After paired-pulse facilitation and input/output, baseline responses were collected every 30 s (0.03 Hz) using an input stimulus intensity that induced 60% of the slice’s maximum response. In line with previous work from our lab, baseline recordings were measured for 20 min or until stable. In the ketamine groups, baseline was followed by 30 min of drug perfusion in the absence of stimulation. One single response was collected to assess the immediate effect of drug perfusion, and stimulation was stopped to allow drug wash out at rest for 60 min. Hippocampal slices were then stimulated again at 0.03 Hz for 20 min to assess the sustained effect of drug perfusion. Following this recovery period, or following baseline for the groups that did not receive ketamine, LTP was induced by high-frequency stimulation (HFS). Two pulses of 100 Hz for 1 s each were delivered with a 5 min waiting period after each. Stimulation was then resumed at 0.03 Hz for 45 min to assess LTP induction efficacy.

Experimental time courses for electrophysiology data were prepared by normalizing the fEPSP response at each stimulation to that recording’s average baseline. Responses were then averaged within treatment groups. Time courses were binned in 1 min intervals for visualization only. Data from male and female mice were combined due to a lack of observed differences in basal synaptic function. Recordings with unstable responses were excluded from analysis.


Ketamine (100 mg/mL, Hospira) was diluted in saline (0.9% NaCl, Intermountain Life Sciences) to 1.0 mg/mL and injected intraperitoneally (i.p.) at 5 mg/kg. Saline was injected i.p. at 5 mL/kg as a vehicle control with similar treatment volume. CORT, (Sigma) was kept at a stock concentration of 10 mg/mL in EtOH and then diluted in water to 100 μg/mL. Ethanol (EtOH, 200 proof, Danco Labs, Inc.) was diluted in water to a 1% solution. Sucrose (Sigma) was dissolved in water to a 2% concentration. Tap water was used for all animal drinking solutions for consistency with their normal water supply. For electrophysiology experiments, ketamine (20 μM, Hospira) was prepared in ACSF and administered via syringe pump perfusion at a flow rate of 18 mL/h.

Statistical analysis

All bar graph data are presented as mean ± SEM and analyzed with an unpaired t-test. Field recording responses were analyzed with a two-way ANOVA accounting for treatment group and time. Paired pulse data were analyzed with multiple t-tests at each interstimulus interval. Input/output data were fit with a linear regression and slopes were compared. Data visualization and statistical analysis were done using GraphPad Prism (versions 8-10).

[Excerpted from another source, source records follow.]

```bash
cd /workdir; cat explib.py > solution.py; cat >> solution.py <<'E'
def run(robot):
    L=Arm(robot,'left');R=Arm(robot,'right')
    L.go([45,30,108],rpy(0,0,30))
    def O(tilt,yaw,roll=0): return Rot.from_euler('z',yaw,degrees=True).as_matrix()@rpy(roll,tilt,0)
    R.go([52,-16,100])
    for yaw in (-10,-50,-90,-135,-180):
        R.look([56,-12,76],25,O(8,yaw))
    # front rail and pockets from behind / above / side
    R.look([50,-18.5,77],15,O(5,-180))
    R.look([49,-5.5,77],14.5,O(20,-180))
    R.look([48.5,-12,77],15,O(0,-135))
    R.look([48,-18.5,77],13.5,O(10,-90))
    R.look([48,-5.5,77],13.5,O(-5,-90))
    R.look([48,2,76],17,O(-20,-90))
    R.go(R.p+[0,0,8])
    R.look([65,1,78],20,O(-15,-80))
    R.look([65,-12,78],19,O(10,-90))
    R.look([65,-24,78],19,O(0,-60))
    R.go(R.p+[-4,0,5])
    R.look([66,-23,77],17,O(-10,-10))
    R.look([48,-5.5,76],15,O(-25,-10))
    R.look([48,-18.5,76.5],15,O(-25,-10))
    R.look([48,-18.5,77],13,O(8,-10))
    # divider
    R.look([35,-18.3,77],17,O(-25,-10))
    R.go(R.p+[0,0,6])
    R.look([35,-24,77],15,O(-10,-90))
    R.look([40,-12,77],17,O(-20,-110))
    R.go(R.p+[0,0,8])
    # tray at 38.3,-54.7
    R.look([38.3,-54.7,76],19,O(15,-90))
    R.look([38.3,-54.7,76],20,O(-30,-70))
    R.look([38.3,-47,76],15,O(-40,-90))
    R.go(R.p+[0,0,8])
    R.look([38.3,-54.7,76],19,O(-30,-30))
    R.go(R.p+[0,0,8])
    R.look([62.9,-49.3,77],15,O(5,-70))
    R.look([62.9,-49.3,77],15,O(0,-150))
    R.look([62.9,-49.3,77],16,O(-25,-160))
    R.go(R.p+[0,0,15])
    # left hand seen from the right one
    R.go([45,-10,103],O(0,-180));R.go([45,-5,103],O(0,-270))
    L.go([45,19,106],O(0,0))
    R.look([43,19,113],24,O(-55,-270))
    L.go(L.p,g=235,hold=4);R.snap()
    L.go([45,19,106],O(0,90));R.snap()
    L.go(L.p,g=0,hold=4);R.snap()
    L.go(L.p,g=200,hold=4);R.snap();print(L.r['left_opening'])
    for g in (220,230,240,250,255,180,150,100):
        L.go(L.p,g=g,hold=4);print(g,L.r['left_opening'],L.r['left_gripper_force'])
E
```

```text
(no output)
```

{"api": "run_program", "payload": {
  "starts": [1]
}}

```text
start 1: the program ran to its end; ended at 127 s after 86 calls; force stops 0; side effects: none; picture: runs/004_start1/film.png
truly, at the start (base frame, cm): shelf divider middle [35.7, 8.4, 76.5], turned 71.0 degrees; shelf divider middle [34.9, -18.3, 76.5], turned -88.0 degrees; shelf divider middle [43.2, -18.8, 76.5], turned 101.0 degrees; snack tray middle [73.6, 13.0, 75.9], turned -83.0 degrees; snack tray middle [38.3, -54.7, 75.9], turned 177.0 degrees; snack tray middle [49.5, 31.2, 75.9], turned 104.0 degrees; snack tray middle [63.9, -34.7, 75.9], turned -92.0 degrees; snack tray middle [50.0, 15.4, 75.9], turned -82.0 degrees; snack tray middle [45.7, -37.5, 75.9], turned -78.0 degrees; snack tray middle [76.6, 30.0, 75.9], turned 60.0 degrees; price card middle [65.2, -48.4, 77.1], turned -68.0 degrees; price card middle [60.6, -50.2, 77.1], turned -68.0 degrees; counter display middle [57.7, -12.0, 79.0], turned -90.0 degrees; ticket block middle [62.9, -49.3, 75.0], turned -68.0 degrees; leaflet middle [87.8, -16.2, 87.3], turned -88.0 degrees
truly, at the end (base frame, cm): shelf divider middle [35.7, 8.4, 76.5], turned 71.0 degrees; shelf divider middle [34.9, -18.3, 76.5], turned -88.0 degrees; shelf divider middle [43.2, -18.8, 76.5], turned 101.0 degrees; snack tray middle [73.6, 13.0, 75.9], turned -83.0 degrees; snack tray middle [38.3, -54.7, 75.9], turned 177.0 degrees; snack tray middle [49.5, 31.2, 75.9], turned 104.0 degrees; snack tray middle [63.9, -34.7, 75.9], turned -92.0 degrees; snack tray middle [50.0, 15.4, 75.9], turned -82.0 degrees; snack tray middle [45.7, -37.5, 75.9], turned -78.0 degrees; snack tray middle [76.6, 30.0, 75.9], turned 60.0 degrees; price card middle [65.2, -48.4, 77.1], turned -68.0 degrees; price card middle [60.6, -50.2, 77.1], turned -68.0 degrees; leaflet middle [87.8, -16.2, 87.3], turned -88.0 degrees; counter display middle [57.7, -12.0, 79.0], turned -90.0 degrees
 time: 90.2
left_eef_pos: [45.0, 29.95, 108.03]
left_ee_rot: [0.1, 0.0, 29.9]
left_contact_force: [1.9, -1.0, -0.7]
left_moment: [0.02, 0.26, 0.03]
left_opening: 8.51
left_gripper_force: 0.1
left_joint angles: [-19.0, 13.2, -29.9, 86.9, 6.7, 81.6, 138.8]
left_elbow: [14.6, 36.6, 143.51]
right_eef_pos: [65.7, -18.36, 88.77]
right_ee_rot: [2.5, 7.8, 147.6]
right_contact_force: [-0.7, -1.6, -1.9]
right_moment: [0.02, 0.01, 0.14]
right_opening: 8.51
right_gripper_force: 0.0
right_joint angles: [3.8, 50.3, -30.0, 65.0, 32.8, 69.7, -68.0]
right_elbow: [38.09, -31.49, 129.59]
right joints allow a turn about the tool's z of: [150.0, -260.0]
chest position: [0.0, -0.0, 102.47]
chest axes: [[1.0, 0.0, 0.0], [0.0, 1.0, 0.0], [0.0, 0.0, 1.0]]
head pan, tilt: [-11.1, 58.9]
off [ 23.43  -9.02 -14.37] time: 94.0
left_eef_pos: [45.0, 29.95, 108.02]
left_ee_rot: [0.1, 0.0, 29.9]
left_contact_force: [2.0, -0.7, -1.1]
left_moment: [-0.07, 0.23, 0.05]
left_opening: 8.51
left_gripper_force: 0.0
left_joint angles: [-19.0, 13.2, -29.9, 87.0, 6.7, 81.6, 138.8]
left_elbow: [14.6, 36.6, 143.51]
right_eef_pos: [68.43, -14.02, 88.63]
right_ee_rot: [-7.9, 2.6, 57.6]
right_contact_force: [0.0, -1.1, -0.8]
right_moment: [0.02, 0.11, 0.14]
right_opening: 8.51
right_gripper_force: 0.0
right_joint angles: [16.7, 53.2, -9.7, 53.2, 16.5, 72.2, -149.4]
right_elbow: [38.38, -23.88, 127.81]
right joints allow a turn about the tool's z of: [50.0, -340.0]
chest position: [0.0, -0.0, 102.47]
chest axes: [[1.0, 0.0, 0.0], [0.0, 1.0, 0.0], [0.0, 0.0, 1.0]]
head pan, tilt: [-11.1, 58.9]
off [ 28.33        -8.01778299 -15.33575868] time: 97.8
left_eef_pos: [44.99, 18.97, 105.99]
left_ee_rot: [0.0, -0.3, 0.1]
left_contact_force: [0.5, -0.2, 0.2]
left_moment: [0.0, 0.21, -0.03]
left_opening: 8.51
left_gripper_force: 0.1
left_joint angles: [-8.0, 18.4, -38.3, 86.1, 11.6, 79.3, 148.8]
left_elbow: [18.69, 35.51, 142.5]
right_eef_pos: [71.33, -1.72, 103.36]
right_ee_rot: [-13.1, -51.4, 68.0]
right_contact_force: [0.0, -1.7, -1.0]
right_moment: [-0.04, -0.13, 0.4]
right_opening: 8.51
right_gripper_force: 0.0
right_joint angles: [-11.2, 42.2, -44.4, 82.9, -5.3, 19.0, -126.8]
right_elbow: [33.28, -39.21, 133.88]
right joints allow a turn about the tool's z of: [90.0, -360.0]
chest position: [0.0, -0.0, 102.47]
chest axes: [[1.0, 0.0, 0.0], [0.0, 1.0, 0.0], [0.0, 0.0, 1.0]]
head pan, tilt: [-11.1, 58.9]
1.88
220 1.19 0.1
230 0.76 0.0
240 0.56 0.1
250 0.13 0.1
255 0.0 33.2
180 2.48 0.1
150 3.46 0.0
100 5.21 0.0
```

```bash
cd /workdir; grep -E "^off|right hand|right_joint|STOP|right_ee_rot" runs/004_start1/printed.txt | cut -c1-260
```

Systemic ketamine does not affect LTP magnitude in hippocampal slices

We first assessed the impact of systemically delivered ketamine on subsequent LTP induction in hippocampal slices prepared from treated mice. Male mice were administered ketamine (5 mg/kg, i.p.) or saline control (0.9% saline, 5 mL/kg, i.p.) and sacrificed for hippocampal slice preparation 1 h later. Slices were then allowed to recover for 1 h before recording of fEPSPs in the Schaffer collateral pathway from the CA3 to CA1 subregions of the hippocampus (Fig. 1A). After a stable baseline was established, slices received tetanic stimulation (HFS, two 100 Hz pulses for 1 s each, with a 5 min rest after each) followed by a 45 min recovery period at baseline stimulation frequency. We tested multiple HFS stimulation protocols for LTP induction in accordance with previous work in the field employing one to four 100 Hz pulses. We chose to use two pulses of 100 Hz because this stimulation protocol induced strong and stable LTP in male and female mice. Paired pulse facilitation and input/output were measured before baseline and after LTP recovery (Fig. 1A).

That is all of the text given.